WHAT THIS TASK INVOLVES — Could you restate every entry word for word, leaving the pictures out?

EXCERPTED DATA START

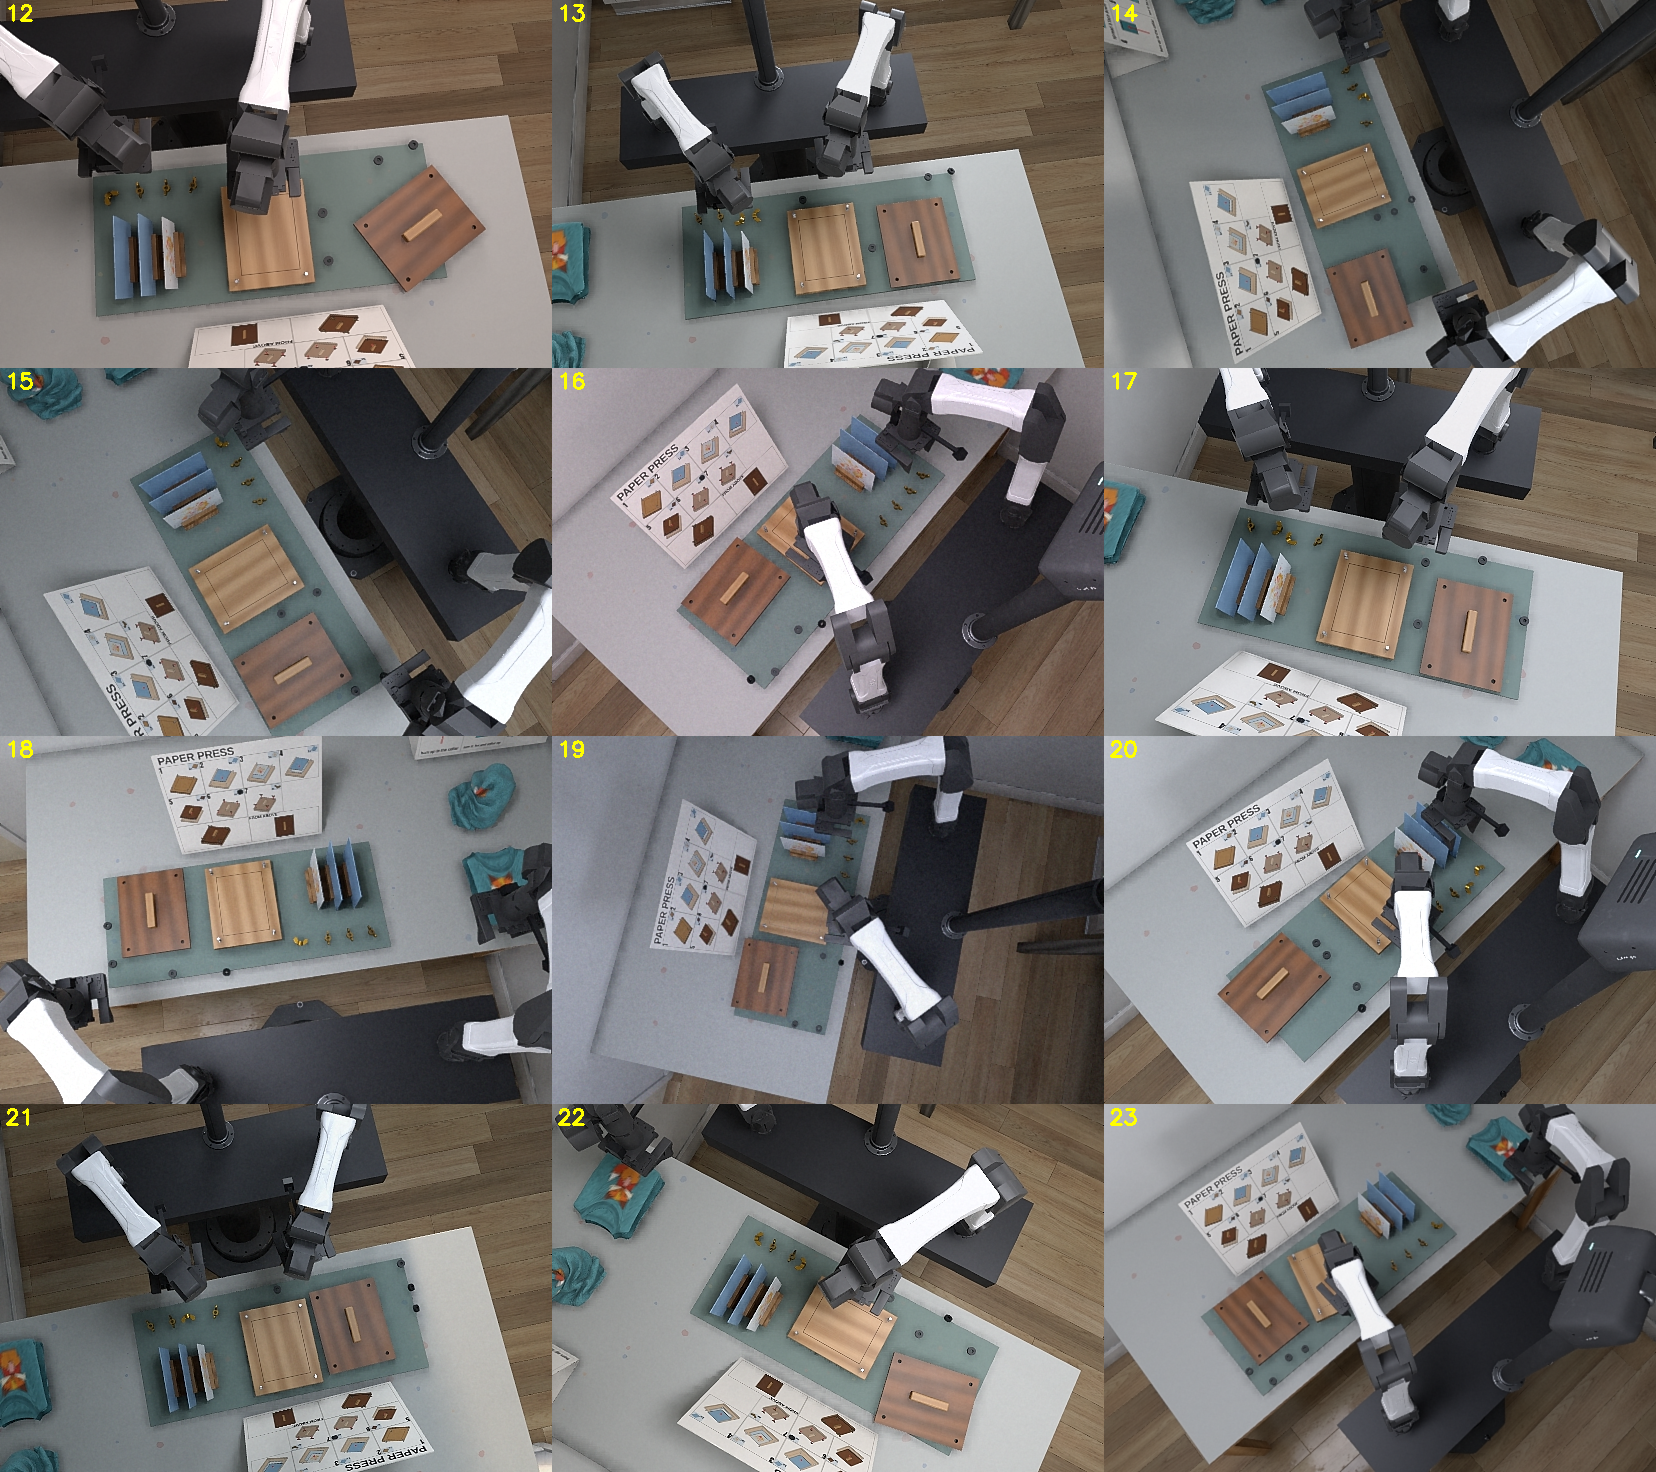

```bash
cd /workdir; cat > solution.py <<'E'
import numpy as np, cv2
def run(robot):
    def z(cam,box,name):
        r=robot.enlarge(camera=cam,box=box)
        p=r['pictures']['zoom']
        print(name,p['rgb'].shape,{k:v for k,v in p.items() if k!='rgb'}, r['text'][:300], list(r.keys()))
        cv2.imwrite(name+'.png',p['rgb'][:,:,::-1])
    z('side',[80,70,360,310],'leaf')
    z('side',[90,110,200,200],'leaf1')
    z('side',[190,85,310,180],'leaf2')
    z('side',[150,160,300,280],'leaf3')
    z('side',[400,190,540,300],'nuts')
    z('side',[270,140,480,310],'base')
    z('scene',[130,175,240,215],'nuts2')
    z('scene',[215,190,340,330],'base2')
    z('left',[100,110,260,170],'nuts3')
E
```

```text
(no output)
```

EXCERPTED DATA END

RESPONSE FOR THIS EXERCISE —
```bash
cd /workdir; cat > solution.py <<'E'
import numpy as np, cv2
def run(robot):
    def z(cam,box,name):
        r=robot.enlarge(camera=cam,box=box)
        p=r['pictures']['zoom']
        print(name,p['rgb'].shape,{k:v for k,v in p.items() if k!='rgb'}, r['text'][:300], list(r.keys()))
        cv2.imwrite(name+'.png',p['rgb'][:,:,::-1])
    z('side',[80,70,360,310],'leaf')
    z('side',[90,110,200,200],'leaf1')
    z('side',[190,85,310,180],'leaf2')
    z('side',[150,160,300,280],'leaf3')
    z('side',[400,190,540,300],'nuts')
    z('side',[270,140,480,310],'base')
    z('scene',[130,175,240,215],'nuts2')
    z('scene',[215,190,340,330],'base2')
    z('left',[100,110,260,170],'nuts3')
E
```

```text
(no output)
```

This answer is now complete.